From the perspective of a game creator or player, what tends to be of primary importance is the information conveyed through the game, which can be primarily aesthetic(a pretty picture) or deal with specific themes and principles. In this light, introducing the magic circle is of some importance because of its clarifying property: the information is exploring these concepts, and not some others that you might be interested in.

And so it goes with many opinions about games, too: if it doesn't cover the topics they want in they way they like, players reject the game. Some players need to see violence and power struggle, others need cozy reassurance.

[0] https://en.m.wikipedia.org/wiki/Magic_circle_(virtual_worlds...
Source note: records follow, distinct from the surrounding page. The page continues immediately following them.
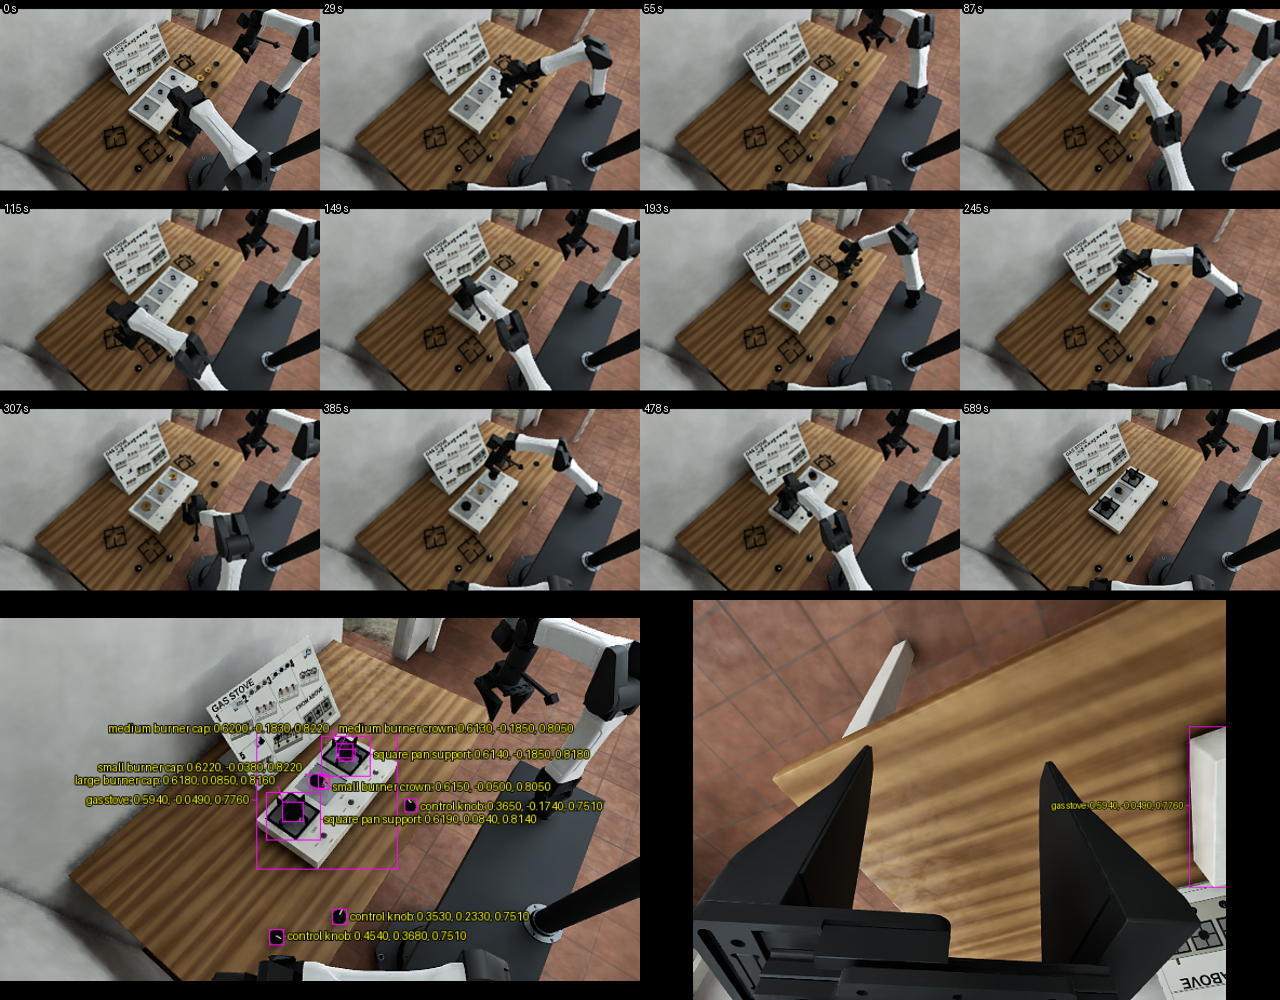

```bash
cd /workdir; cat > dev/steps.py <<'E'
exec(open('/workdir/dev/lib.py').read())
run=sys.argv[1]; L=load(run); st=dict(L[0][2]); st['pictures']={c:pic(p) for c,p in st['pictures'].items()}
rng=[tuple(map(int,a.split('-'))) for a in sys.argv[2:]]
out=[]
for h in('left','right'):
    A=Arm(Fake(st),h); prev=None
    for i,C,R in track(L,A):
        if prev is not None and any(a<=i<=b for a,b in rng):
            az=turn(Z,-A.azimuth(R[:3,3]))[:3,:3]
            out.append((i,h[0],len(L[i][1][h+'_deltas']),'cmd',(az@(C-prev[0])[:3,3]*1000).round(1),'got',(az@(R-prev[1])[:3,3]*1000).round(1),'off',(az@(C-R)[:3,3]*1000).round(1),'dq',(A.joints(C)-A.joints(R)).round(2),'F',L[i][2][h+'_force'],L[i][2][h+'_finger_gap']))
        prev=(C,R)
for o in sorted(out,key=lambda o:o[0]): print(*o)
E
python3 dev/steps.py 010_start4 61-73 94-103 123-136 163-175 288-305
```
I like this definition, because it lets me think of pressing a button to get a walk signal to cross the street as a video game. Makes the walk home more satisfying.

I'm not even being 100% facile—I used to think about this on the way home from Bart before I stopped taking Bart thanks to the quarantine.


    1) a player performs some sort of input into a game
    2) the game responds with some sort of audiovisual phenomena in regards to that input
    3) 1 and 2 are repeated, creating a relationship between the player and the game
You can reduce that to "control and achievment". Games give you a little world you can control and achieve something. Even if this something is some value in a meaningless counter (like cookie clicker, I was hooked on that for a while).


I think you've hit on something with this, for AC. Right now, the world is seemingly more out of control and random than normal, for many people. Nothing they can do, literally nothing they could possibly do (outside suicide) can change the trajectory of their own lives due to something outside of their control.

But in games like AC, you control everything. So it's sort of like a child of abuse developing OCD or some other neurological disorder. It's a coping mechanism. Maybe there's something to that?


urr... that sounds like a very simple reduction from someone who does not play video games.

There are MANY types of games and they provide different types of pleasure.

For example multiplayer games usually bring pleasure through cooperation, socializing, and becoming better.

sandbox games like minecraft can provide pleasure through creation.

other video games like the last of us are just deeply emotional and touching through story telling

etc.


Exactly. There's a pretty wide spead of phenomena we like about video games. I think that's why I suggest a relationship via interaction as a cover-all.


> "a series of interesting decisions" as Will Wright puts it

I think that was Sid Meier.



yes, Sid Meyer

Here is Sid talking about that quote in 2012 (apparently he first said it in 1989) https://www.gdcvault.com/play/1015756/Interesting


Actually your simple reduction doesn't hold, which is the very reason I stopped playing Animal Crossing: If you perform NO input, the game STILL responds. i.e. If you don't play, the game still simulates its world. Weeds grow, town inhabitants move out, etc.

It's basically an addiction-based dark pattern. The game punishes you for not playing. I play games on MY TIME, and I won't make myself slave to one.